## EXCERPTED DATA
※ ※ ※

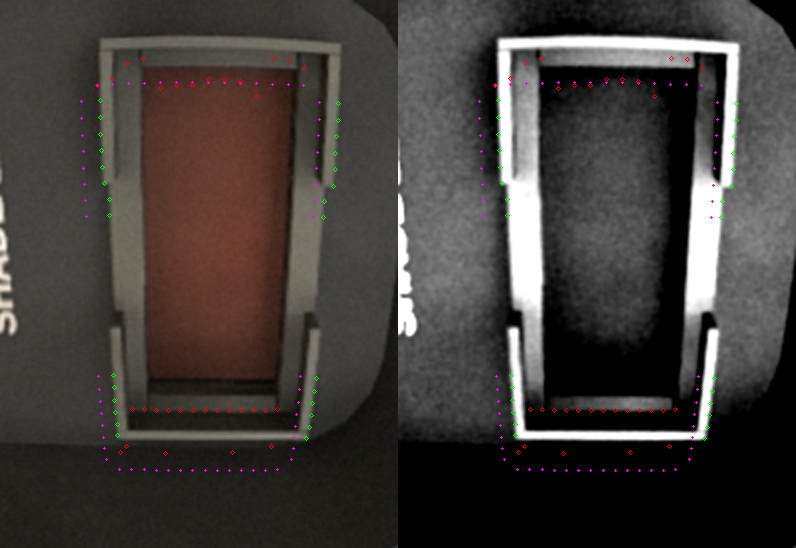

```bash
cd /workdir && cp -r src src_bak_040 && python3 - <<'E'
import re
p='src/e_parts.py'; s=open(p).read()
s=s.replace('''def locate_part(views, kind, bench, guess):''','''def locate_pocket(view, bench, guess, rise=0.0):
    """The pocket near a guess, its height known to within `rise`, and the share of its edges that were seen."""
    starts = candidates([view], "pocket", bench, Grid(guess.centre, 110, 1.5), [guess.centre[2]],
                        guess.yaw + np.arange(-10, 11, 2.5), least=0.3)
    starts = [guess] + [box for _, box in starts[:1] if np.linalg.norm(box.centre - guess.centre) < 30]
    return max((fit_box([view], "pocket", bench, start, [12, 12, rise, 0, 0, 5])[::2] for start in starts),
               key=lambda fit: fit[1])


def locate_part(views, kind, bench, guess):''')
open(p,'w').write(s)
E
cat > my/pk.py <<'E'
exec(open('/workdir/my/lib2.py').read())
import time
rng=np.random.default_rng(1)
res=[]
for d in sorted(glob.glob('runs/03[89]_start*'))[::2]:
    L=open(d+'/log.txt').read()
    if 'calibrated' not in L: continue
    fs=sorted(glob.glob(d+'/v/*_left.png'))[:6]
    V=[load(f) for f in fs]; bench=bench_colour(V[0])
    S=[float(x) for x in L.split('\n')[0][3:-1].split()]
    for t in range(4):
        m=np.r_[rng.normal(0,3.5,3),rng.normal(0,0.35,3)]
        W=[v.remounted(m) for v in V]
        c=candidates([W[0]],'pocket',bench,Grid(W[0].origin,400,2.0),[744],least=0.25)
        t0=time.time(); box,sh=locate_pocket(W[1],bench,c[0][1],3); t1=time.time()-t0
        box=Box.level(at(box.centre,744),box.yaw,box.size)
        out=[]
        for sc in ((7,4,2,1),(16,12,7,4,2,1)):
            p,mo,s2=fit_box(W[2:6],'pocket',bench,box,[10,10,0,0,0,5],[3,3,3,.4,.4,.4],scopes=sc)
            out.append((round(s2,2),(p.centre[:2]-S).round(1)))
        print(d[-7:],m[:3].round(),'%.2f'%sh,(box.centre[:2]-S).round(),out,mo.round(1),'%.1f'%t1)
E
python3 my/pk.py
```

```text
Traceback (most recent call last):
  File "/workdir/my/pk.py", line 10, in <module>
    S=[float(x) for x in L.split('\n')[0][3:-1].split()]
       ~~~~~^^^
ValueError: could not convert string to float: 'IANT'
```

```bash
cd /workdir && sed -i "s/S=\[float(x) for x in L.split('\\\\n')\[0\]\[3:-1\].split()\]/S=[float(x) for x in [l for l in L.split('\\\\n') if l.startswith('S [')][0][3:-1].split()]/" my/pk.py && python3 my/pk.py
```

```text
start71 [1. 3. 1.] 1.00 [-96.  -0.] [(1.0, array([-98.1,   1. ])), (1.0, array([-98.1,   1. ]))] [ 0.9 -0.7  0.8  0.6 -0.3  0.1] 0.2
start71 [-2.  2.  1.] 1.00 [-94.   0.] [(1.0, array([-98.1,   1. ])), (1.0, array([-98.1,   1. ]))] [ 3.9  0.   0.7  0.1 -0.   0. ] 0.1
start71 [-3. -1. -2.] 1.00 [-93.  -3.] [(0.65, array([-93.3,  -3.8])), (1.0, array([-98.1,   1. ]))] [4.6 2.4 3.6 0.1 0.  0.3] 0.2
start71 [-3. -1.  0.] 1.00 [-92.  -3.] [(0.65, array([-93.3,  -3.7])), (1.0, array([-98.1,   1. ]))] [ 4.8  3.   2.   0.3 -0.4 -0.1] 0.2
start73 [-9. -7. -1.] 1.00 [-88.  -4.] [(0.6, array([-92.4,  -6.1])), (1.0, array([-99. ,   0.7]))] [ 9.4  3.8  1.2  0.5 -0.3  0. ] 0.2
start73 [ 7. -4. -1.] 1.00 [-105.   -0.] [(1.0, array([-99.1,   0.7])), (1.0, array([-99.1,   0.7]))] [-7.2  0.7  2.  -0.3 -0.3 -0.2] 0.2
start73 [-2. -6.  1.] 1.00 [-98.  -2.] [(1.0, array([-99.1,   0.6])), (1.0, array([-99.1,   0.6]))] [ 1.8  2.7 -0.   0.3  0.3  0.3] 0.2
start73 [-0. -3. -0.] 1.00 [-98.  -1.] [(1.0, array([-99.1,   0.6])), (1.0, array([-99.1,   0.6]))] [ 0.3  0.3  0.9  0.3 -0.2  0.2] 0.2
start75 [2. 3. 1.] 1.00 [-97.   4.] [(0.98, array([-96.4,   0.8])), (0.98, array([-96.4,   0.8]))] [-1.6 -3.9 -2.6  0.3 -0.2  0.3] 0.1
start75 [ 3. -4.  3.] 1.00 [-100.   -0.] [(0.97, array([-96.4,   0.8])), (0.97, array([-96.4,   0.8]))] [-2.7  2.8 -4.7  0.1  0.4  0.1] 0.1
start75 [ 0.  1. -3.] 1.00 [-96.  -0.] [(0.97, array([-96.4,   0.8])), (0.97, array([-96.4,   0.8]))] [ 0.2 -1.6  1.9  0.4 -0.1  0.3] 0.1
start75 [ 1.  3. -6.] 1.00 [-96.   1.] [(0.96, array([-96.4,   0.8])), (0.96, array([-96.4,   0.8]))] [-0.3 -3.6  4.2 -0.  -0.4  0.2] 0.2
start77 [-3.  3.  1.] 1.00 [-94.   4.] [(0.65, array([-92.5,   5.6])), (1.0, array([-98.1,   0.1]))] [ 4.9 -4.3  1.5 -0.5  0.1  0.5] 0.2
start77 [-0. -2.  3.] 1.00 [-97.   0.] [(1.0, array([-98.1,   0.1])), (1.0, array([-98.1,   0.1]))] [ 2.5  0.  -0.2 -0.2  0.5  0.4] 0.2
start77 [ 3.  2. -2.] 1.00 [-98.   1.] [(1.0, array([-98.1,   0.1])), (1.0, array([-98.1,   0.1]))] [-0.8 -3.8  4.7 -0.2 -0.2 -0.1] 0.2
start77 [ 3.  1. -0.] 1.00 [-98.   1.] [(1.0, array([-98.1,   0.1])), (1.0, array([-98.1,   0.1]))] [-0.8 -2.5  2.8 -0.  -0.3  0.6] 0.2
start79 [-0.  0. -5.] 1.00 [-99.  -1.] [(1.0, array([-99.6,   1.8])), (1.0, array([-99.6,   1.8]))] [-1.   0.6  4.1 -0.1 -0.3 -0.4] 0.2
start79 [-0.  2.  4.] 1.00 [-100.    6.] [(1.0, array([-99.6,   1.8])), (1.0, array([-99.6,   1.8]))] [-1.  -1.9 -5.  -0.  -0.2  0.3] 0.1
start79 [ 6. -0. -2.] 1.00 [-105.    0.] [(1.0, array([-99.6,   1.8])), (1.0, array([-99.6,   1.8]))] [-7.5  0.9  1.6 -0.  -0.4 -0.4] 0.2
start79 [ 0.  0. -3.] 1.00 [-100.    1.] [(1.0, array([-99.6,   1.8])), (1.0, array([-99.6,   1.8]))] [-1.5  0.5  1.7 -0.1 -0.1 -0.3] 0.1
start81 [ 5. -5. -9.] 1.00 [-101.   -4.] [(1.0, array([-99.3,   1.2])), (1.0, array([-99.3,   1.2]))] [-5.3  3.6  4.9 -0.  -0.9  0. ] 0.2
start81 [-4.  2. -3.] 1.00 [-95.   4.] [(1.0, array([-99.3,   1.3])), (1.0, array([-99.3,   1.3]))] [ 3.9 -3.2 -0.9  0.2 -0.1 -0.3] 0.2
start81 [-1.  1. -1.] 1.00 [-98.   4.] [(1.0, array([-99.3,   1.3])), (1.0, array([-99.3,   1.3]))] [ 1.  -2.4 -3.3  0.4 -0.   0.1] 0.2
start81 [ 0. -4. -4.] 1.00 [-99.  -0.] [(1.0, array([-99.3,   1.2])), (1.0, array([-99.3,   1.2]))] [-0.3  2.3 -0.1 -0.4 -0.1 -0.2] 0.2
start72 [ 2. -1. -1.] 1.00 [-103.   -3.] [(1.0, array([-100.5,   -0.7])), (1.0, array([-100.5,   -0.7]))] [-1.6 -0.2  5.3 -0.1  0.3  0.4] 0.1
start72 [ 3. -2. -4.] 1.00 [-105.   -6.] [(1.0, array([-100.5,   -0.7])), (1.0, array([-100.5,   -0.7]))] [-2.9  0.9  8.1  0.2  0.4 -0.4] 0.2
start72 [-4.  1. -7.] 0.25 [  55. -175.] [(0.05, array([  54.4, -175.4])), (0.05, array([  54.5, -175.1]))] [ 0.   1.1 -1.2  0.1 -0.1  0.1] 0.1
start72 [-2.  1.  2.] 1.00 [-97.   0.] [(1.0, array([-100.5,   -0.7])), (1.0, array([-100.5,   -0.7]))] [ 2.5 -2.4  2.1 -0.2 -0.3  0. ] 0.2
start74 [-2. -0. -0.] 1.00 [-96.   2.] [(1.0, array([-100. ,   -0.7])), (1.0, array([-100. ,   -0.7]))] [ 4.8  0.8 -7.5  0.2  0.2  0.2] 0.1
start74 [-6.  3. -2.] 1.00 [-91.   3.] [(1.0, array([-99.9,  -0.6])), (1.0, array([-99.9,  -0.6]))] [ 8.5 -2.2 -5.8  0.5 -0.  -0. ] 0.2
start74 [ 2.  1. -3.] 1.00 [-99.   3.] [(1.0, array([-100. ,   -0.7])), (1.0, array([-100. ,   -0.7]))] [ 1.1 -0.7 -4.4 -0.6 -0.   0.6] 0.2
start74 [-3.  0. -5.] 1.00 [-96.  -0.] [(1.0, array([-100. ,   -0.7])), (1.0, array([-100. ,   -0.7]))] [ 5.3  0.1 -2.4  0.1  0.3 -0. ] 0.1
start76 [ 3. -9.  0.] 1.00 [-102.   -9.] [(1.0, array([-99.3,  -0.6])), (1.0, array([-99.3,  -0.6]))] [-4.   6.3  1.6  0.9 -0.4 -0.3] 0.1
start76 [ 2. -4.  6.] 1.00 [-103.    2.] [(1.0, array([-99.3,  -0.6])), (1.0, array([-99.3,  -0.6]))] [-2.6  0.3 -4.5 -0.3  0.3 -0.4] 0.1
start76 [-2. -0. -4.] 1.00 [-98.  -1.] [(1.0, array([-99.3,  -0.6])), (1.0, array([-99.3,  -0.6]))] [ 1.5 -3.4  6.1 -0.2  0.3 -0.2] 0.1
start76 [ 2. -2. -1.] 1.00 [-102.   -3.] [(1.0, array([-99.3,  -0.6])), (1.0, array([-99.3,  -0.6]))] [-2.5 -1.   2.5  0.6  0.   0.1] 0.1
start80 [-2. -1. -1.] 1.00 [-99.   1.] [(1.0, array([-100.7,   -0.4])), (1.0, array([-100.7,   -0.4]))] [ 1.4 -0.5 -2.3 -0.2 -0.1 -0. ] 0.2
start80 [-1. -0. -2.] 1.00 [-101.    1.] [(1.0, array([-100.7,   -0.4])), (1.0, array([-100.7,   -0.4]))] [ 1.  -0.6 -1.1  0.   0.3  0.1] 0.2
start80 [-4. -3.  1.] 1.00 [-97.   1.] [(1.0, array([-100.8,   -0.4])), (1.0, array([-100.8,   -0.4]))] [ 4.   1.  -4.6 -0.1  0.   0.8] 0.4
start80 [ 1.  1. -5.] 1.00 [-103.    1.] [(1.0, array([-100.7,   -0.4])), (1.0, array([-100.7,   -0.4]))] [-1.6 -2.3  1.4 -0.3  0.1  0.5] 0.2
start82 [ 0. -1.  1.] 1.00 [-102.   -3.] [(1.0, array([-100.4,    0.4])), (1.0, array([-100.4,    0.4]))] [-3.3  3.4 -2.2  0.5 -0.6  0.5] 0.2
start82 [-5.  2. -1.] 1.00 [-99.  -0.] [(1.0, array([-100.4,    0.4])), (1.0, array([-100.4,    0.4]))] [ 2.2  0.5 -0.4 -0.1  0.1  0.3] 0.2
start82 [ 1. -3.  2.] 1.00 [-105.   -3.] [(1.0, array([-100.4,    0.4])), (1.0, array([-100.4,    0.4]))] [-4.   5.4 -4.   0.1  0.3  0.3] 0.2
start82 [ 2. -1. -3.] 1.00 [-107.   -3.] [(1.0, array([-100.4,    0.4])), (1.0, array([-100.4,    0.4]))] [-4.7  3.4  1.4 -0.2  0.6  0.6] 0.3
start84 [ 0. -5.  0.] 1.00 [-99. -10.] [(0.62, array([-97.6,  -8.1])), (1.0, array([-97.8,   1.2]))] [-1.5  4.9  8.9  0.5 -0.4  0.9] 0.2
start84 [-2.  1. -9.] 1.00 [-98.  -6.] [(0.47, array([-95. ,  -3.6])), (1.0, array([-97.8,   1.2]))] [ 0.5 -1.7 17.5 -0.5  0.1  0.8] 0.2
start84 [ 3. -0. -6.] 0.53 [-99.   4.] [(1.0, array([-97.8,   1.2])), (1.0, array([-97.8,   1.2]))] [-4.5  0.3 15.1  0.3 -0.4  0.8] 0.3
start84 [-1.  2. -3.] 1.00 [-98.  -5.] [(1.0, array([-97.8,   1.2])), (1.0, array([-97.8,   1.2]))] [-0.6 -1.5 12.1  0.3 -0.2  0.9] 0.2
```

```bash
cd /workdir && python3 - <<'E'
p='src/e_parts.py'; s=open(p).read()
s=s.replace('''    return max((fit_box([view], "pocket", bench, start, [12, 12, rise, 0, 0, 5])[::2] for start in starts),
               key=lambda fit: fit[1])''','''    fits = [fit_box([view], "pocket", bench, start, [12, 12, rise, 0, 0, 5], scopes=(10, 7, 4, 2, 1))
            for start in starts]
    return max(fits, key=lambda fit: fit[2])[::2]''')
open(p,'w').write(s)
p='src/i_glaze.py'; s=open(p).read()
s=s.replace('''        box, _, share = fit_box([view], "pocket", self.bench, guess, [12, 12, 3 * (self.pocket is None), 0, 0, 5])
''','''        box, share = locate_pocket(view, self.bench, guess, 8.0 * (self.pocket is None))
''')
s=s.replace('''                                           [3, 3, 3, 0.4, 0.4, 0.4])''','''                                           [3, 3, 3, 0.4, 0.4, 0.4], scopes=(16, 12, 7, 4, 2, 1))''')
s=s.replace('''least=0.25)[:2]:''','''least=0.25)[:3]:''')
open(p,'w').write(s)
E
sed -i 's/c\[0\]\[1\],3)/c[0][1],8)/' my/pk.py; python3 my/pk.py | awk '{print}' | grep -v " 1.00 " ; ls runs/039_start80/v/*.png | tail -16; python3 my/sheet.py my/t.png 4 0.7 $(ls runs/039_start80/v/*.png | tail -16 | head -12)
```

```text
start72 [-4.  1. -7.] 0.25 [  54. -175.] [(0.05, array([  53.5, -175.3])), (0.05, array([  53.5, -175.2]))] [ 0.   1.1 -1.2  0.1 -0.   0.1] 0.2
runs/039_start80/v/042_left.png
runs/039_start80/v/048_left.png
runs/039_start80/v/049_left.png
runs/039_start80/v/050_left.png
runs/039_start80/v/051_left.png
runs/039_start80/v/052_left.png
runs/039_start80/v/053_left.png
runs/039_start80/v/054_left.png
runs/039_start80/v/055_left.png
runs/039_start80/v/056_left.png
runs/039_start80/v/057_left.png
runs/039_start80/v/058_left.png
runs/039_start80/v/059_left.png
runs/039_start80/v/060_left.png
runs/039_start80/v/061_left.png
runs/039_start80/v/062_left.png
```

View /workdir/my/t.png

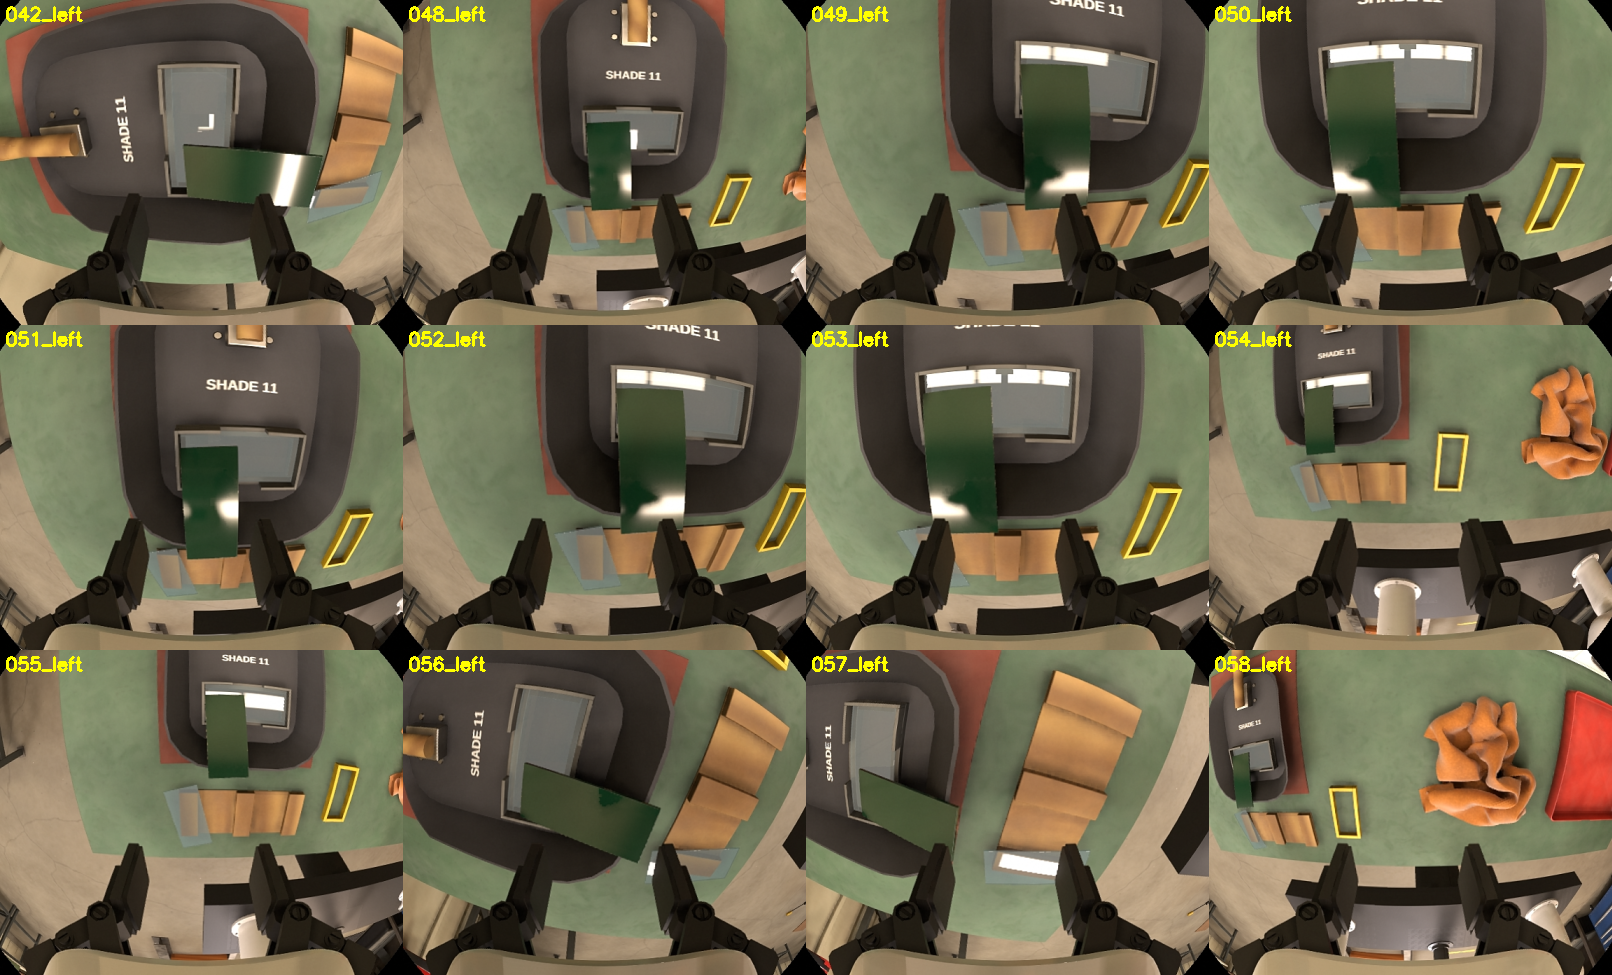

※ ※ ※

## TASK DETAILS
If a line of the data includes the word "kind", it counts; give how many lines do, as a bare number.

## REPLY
2